Compile-Time Polymorphism in C++: Implementation with folly::poly and dyno

This article explores compile-time polymorphism in C++ and compares it with runtime reflection. It discusses how recent C++ compiler features enable mechanisms similar to Go interfaces and Rust traits, and introduces two open‑source implementations: dyno and folly::poly.

1. Runtime Polymorphism Review

The article begins by revisiting runtime polymorphism, highlighting its performance overhead due to virtual tables and pointer indirection, as well as its intrusive nature (requiring inheritance and heap allocation).

2. Introduction to dyno and folly::poly

Both libraries provide compile‑time polymorphism. dyno relies on boost::hana and other third‑party libraries, while folly::poly uses only standard C++17 features. The focus of the article is on folly::poly’s implementation.

3. Simple Example

A basic example of a classic runtime polymorphic hierarchy is shown:

struct Vehicle {
  virtual void accelerate() = 0;
  virtual ~Vehicle() {}
};

struct Car : public Vehicle {
  void accelerate() override;
};

struct Truck : public Vehicle {
  void accelerate() override;
};

The article then presents a compile‑time version using folly::poly.

4. folly::poly Example

#include <folly/Poly.h>

struct IVehicle {
  template <class Base>
  struct Interface : Base {
    void accelerate() const { folly::poly_call<0>(*this); }
  };
  template <class T>
  using Members = folly::PolyMembers<&T::accelerate>;
};

using vehicle = folly::Poly<IVehicle>;

struct Car {
  void accelerate() const { std::cout << "Car accelerate!" << std::endl; }
};

struct Trunk {
  void accelerate() const { std::cout << "Trunk accelerate!" << std::endl; }
};

void accel_func(vehicle const& v) { v.accelerate(); }

int main() {
  accel_func(Car{});
  accel_func(Trunk{});
  return 0;
}

This code demonstrates non‑intrusive polymorphism: concrete types need not inherit from a common base.

5. Implementation Details

The core of folly::poly consists of two policies:

Storage policy – decides whether an object can be stored in‑situ (small‑object optimization) or on the heap. The inSitu<U>() check ensures the object fits into a fixed-size buffer and is nothrow‑move‑constructible.

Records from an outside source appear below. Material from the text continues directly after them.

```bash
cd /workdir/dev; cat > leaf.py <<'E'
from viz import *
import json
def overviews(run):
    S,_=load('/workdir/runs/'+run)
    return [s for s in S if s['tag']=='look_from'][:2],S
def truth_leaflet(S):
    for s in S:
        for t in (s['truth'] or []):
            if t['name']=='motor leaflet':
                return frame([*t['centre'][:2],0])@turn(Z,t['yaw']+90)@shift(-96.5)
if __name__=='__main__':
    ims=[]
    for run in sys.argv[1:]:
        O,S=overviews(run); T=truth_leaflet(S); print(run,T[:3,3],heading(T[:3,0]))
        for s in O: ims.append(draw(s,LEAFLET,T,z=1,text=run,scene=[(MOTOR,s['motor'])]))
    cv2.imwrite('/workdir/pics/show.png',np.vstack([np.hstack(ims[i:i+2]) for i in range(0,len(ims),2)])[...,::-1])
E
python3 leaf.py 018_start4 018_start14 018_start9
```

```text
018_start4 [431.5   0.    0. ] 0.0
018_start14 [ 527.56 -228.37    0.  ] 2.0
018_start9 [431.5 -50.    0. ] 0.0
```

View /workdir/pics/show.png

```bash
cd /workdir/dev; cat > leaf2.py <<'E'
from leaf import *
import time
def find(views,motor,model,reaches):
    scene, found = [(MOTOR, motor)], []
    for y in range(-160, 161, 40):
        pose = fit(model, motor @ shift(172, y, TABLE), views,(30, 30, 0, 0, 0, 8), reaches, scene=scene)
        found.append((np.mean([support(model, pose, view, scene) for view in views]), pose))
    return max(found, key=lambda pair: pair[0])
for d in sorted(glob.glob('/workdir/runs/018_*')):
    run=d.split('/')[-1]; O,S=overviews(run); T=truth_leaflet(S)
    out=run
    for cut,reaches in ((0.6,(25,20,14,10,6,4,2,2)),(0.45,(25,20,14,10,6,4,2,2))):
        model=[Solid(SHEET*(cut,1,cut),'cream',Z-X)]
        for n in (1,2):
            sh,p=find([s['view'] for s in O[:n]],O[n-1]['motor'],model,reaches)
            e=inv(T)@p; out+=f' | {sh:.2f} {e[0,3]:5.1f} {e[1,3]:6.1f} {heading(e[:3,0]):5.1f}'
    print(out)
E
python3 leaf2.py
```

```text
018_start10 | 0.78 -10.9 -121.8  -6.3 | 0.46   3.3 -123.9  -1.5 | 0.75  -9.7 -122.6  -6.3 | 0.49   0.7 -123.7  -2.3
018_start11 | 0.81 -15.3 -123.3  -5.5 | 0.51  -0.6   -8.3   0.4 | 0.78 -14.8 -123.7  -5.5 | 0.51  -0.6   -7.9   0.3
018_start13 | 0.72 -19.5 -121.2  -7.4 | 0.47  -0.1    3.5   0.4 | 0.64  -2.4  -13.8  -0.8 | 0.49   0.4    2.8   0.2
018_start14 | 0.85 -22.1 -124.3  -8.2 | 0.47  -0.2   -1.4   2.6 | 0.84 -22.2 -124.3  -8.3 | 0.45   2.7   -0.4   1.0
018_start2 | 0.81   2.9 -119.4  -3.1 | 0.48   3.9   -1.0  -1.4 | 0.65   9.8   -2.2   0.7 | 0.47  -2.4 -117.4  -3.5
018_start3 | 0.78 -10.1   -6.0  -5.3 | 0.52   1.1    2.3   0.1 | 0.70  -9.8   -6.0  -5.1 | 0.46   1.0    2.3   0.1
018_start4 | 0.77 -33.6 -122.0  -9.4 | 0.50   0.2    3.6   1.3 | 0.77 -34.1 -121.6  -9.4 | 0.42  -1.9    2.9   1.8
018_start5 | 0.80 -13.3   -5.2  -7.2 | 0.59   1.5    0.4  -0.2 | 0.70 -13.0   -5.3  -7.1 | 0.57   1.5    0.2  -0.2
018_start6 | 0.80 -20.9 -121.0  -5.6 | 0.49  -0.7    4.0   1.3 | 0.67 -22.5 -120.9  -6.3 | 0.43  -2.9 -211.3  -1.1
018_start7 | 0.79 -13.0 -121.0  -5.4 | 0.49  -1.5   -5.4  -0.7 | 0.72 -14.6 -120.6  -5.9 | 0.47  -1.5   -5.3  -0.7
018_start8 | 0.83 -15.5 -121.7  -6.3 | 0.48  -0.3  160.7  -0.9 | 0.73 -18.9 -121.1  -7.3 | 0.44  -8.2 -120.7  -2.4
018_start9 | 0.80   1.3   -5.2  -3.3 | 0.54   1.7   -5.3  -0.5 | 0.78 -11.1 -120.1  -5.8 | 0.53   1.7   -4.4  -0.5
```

VTable policy – creates a compile‑time generated virtual table that erases member‑function types. The VTable is built using vtableFor<I, T>(), which returns a singleton instance via StaticConst.

Key structures include:

struct Data {
  union { void* pobj_ = nullptr; std::aligned_storage_t<sizeof(double[2])> buff_; };
};

template <class I, class T>
struct VTableFor : VTable<I> { constexpr VTableFor() noexcept : VTable<I>{Type<T>{}} {} };

The VTable stores function pointers generated by ThunkFn, which wrap member functions into a uniform signature like void(*)(const folly::detail::Data&). This eliminates the need for runtime type information while keeping call overhead minimal.

6. Performance Considerations

Assembly generated for accel_func(Car{}) shows that after inlining, the call is comparable to a virtual dispatch, with the overhead of loading the function pointer from the VTable.

7. Summary

folly::poly achieves non‑intrusive, compile‑time polymorphism by combining small‑object optimization, compile‑time VTable generation, and type‑erased function wrappers. It offers performance close to virtual dispatch without the drawbacks of runtime inheritance.

The article concludes with suggestions for future work, such as leveraging upcoming C++ reflection features or code generation to further simplify interface definitions.